Author Topic: how did you find blockland  (Read 8507 times)

i was playing roblox, got bored and searched "block building games" and found blockland.

best search of my life.

what about you

I was looking for online games to play one day and found a game called blockland. I downloaded the demo and played for a few hours till I got bored and stopped playing. One and a half years later, I'm cleaning my hard drive and find the game still installed, so I boot it back up and end up buying it.

My Dad searched on the internet for online building games.

I was sleeping over at a best friends house and for about half a year until sometime after Christmas I had played only at his house until I could buy it myself.

roblox had an ad of blockland


as in the nostalgia thread, I said I found it from Pablo <3
I used to watch his videos wondering what the forget it's from and why I'm laughing.

On a random YouTube video spree, I found one named 'Blockland - Police Brutality'. After watching that and a few more Blockland videos after, I searched it up and bought it.

i think its safe to say the lot of us found blockland via roblox lmao


I was doing a research project on the different environments and geographic areas of Texas in 10th grade. One of the locations I had to research was the Texas Blackland Prairie. Mistyped blackland as "bloackland" on accident and the first suggestion was this game.

Was looking for online games to play with my friend, downloaded the demo and got bored after making a rainbow house under the dresser. 6 months later I decided to download the demo while I was grounded and purchased it about a week later.

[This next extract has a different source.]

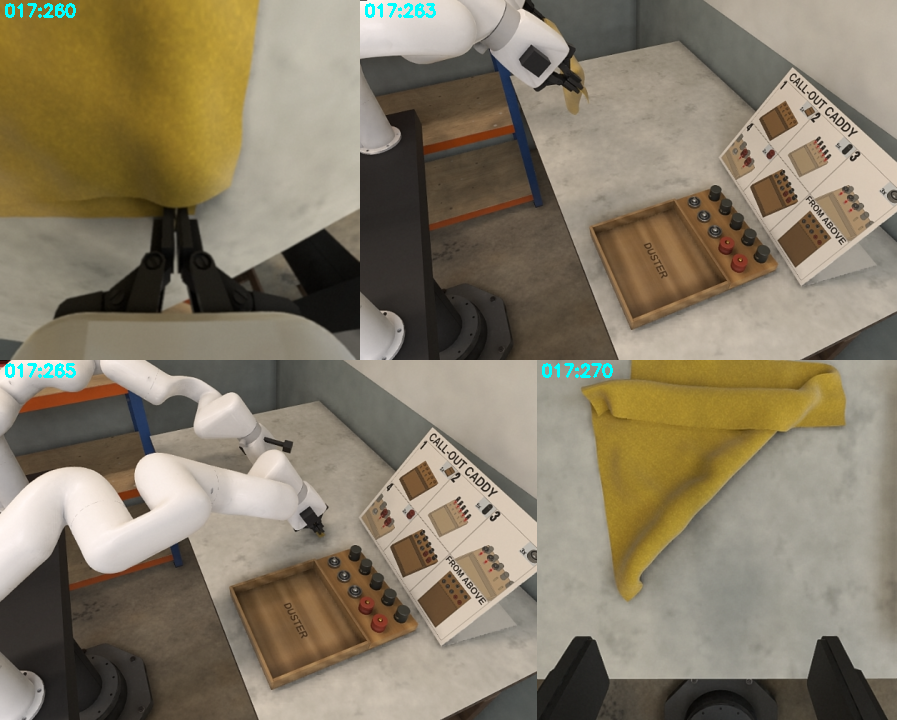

I think I was going through youtube looking at Brickfilms and other such Lego stop motions, just clicking on related videos not really looking for anything in particular, and I came across Sampapa's 10 things to do in Blockland and immediately afterwards downloaded vanilla.

I basically cruised around, lurked the forums as well as the game for a bit. It wasn't that I was so much one of those retail holdouts, I was just 14 and unsure of using the "scary internet and its identity thieves" to purchase anything.

Almost eight years later I'm still here, doing who knows what.